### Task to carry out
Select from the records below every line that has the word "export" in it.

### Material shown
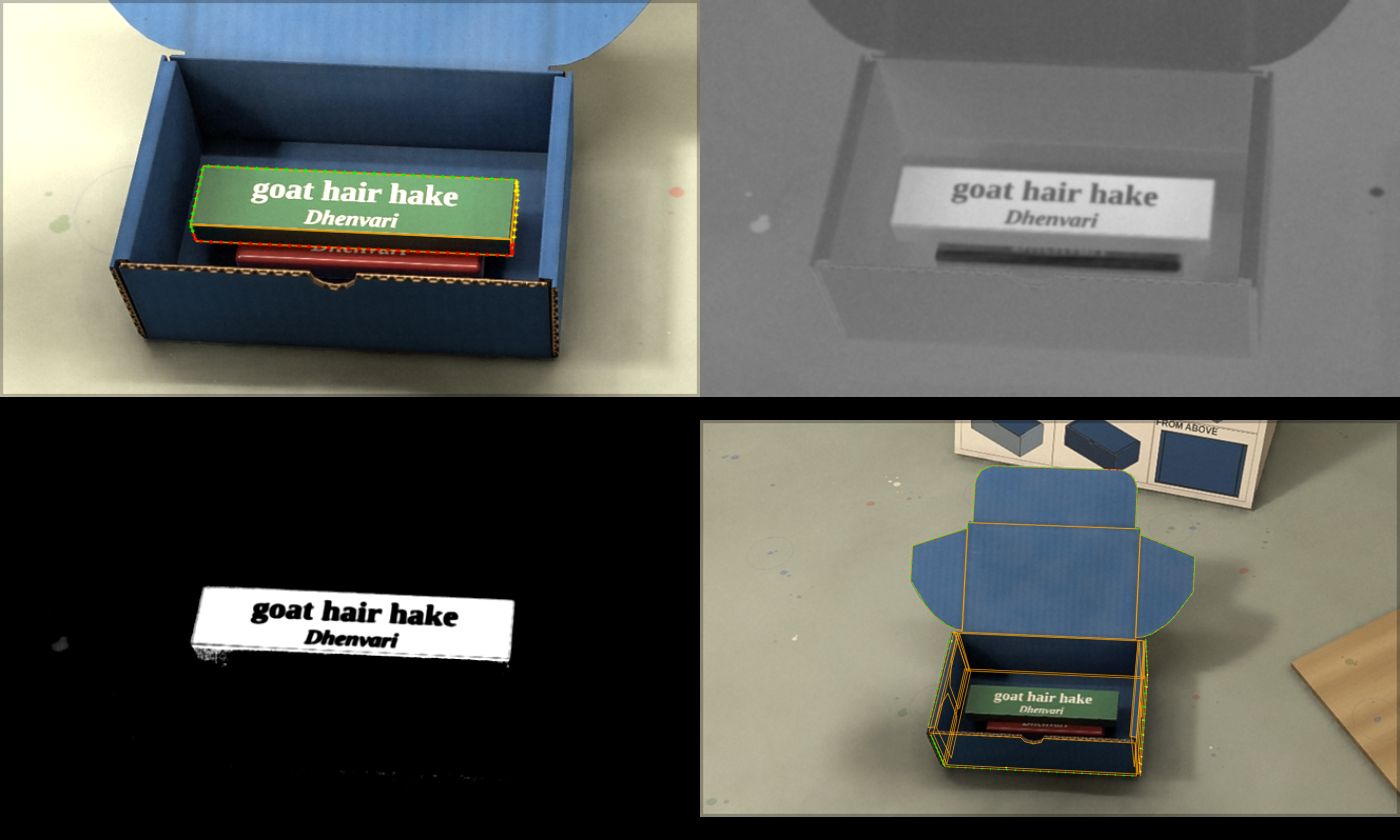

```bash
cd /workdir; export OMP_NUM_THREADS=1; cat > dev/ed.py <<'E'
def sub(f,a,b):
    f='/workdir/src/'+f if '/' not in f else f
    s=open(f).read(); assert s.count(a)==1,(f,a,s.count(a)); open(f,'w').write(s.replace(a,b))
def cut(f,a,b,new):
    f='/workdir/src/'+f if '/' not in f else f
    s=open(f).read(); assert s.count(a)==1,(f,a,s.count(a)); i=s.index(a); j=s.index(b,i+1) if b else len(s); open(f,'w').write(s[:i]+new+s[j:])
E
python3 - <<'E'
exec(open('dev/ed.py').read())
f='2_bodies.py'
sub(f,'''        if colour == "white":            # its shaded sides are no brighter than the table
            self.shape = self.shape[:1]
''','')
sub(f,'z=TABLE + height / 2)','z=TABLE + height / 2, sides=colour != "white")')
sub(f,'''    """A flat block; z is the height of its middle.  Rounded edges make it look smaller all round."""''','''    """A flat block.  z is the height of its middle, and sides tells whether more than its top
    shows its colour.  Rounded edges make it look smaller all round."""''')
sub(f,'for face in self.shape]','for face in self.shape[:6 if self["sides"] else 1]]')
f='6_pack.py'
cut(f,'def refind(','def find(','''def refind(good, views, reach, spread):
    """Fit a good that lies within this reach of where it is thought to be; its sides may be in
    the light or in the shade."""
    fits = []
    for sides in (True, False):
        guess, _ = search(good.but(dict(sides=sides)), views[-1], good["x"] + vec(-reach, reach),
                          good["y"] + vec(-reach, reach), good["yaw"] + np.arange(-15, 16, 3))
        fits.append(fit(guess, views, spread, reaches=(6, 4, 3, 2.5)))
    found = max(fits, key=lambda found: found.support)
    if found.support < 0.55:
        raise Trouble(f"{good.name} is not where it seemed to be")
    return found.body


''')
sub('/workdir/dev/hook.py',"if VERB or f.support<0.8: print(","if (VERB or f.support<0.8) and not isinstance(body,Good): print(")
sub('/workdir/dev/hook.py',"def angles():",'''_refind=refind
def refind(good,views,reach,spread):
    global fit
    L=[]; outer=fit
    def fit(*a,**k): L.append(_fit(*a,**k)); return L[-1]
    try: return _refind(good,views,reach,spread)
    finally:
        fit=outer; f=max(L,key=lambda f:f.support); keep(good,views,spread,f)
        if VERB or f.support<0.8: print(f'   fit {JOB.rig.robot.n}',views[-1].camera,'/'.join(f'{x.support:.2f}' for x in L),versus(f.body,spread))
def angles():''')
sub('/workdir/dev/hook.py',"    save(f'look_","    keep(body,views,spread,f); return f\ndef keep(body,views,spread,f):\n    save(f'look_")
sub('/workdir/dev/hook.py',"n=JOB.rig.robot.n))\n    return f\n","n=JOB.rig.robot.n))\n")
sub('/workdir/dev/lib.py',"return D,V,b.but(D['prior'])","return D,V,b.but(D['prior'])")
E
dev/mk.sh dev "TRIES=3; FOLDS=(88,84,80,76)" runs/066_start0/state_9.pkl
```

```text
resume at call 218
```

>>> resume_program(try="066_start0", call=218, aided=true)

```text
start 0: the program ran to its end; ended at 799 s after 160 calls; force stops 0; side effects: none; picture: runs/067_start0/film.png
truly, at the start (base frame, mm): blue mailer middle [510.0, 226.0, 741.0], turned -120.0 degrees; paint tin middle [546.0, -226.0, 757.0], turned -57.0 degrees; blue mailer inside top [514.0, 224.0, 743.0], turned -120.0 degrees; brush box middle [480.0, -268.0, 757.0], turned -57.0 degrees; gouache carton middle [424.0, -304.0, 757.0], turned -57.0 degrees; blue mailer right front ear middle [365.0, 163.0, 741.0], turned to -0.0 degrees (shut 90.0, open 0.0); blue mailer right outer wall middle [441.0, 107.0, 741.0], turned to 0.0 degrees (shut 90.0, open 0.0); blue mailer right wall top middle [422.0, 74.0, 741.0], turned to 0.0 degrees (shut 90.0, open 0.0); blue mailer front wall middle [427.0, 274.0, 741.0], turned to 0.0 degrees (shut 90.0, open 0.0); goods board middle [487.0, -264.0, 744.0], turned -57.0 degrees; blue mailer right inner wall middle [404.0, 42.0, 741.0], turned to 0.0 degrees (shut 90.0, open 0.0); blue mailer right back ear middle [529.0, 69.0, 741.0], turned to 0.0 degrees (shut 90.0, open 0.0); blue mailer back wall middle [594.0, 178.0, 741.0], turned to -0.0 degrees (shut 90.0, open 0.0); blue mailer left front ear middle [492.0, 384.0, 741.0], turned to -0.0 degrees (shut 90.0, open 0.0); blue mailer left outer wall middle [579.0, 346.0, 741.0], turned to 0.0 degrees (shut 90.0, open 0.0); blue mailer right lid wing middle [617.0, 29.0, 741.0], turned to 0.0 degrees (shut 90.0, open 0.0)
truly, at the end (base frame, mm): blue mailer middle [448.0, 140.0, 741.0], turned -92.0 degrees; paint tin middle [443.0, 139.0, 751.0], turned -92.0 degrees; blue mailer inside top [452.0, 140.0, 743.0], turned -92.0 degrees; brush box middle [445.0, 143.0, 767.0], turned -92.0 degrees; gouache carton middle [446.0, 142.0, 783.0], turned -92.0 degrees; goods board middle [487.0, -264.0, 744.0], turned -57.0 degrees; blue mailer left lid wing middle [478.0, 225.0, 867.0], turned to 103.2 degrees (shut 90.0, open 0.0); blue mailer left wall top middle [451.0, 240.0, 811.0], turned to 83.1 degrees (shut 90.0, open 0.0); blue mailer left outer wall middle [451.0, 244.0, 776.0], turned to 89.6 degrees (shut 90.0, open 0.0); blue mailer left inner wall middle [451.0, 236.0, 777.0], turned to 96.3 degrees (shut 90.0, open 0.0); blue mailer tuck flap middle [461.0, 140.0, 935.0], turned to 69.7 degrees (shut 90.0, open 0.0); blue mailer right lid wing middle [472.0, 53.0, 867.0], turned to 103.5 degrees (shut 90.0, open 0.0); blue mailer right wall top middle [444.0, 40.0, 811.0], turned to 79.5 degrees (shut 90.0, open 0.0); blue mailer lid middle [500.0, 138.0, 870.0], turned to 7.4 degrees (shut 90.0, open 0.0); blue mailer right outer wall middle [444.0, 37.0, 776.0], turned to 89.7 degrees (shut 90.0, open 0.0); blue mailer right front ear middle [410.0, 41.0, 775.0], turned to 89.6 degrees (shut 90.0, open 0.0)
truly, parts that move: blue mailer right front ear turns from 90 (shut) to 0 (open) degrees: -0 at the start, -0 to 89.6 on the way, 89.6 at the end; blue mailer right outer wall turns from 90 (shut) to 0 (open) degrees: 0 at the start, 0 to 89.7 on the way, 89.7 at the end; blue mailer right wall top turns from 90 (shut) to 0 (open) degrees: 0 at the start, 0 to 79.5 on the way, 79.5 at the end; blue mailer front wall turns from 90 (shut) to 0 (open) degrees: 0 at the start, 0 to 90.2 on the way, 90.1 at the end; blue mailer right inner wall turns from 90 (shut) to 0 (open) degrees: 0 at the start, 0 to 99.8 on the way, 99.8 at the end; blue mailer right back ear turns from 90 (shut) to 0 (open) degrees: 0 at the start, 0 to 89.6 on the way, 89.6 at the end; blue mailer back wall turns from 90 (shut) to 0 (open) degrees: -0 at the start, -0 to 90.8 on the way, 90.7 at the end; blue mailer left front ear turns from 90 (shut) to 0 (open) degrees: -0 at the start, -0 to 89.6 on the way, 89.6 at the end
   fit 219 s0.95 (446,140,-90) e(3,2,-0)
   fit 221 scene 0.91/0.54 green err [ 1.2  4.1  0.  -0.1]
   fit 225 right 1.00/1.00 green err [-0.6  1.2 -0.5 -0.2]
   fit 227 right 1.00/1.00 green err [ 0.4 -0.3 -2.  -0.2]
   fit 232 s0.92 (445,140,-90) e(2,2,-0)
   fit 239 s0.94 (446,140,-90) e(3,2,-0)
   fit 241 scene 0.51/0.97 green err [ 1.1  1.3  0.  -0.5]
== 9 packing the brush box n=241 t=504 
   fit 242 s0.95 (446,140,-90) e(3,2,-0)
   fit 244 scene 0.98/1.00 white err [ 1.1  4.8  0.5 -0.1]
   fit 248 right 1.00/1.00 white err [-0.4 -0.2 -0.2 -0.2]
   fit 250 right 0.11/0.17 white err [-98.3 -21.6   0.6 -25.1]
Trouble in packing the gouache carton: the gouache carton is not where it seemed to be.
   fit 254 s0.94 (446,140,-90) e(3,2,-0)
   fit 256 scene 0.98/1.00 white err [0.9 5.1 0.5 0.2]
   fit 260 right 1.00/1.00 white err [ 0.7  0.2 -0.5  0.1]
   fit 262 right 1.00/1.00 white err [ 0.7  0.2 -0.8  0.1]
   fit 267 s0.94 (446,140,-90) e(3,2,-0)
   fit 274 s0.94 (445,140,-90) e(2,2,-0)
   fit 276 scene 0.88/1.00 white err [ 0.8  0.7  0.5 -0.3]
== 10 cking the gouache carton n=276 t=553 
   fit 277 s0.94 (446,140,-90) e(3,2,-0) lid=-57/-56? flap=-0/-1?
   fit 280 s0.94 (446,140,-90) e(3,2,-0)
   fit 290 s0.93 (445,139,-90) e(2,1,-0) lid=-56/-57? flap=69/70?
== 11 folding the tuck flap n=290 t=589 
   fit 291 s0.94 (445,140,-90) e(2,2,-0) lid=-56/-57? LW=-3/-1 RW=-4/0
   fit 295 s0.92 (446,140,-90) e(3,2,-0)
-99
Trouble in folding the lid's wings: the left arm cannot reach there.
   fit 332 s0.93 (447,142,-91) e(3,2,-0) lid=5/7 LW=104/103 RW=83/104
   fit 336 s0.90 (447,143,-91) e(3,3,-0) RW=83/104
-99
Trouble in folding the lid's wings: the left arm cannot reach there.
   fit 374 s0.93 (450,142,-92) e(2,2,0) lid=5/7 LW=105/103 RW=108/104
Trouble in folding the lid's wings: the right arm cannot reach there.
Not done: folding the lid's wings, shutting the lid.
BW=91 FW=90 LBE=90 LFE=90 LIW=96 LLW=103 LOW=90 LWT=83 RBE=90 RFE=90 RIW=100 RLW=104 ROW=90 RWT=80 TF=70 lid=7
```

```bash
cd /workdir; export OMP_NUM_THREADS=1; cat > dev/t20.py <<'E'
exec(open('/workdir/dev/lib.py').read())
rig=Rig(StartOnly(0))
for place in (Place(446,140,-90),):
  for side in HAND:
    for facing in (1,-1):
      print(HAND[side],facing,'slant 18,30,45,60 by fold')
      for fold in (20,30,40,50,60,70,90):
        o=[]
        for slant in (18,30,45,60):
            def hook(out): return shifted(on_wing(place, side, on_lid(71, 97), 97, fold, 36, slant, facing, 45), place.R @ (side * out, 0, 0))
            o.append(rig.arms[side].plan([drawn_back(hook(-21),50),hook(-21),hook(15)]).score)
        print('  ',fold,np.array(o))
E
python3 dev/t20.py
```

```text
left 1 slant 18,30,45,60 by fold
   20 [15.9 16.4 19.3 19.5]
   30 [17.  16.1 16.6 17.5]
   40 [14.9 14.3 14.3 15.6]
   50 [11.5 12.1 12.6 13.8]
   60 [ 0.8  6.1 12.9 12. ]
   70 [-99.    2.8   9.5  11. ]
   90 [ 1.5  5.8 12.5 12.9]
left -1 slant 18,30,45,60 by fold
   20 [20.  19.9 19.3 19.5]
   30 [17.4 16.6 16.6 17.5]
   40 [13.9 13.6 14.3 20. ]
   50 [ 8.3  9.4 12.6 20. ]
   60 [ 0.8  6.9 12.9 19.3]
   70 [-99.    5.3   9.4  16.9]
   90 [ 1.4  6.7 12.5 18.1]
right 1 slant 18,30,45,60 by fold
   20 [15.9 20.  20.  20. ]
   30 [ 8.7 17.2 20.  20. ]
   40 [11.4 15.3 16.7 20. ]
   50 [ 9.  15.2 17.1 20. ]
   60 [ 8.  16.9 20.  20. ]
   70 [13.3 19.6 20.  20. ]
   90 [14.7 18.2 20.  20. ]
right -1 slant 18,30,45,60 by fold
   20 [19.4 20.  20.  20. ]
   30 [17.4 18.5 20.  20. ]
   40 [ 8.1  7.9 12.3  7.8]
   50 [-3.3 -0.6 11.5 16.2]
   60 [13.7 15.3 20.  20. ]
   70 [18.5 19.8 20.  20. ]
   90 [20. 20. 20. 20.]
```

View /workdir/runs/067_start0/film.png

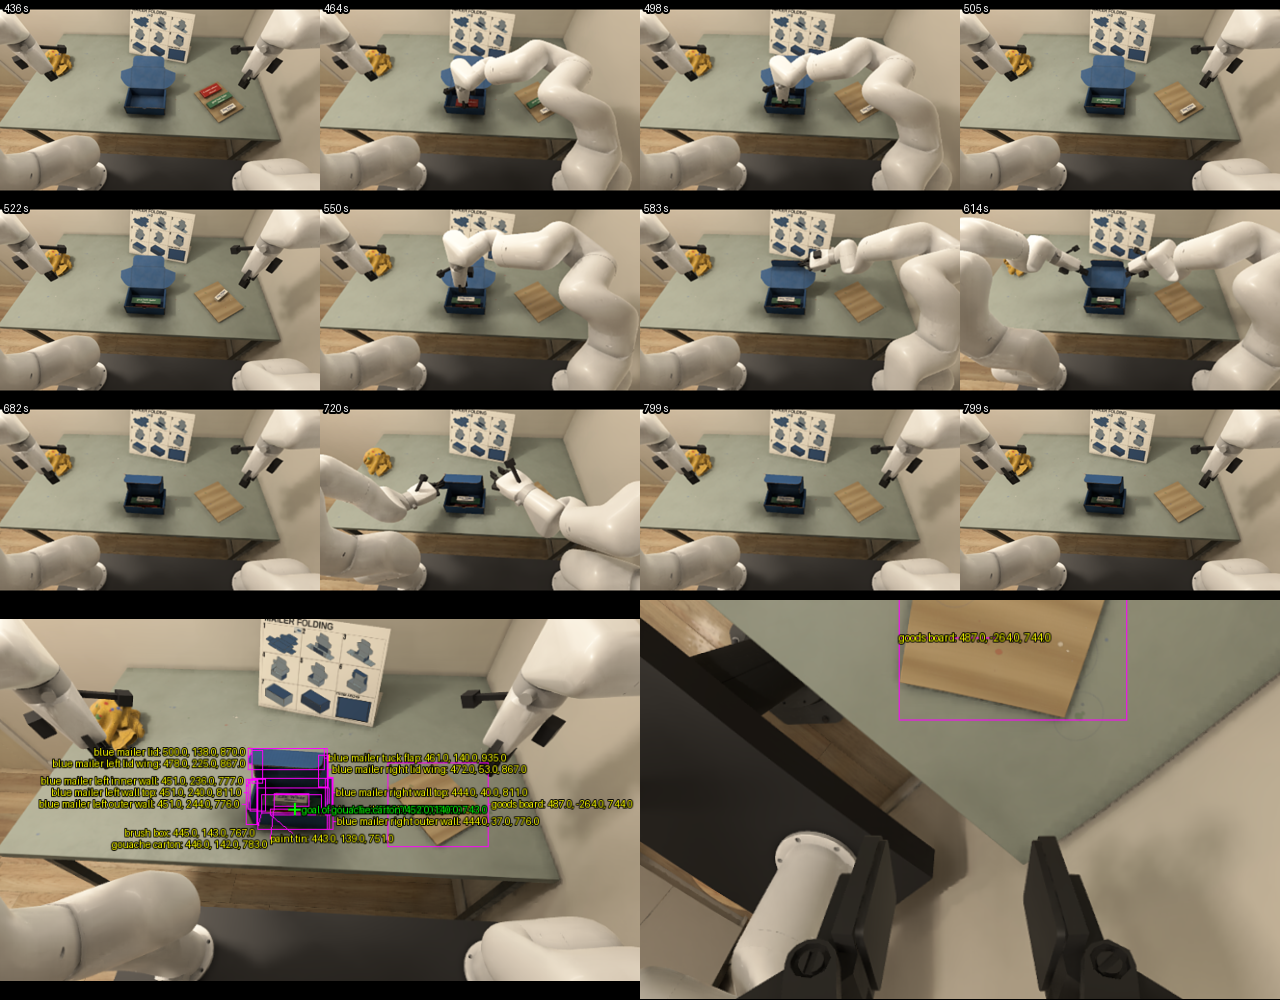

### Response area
cd /workdir; export OMP_NUM_THREADS=1; cat > dev/ed.py <<'E'
cd /workdir; export OMP_NUM_THREADS=1; cat > dev/t20.py <<'E'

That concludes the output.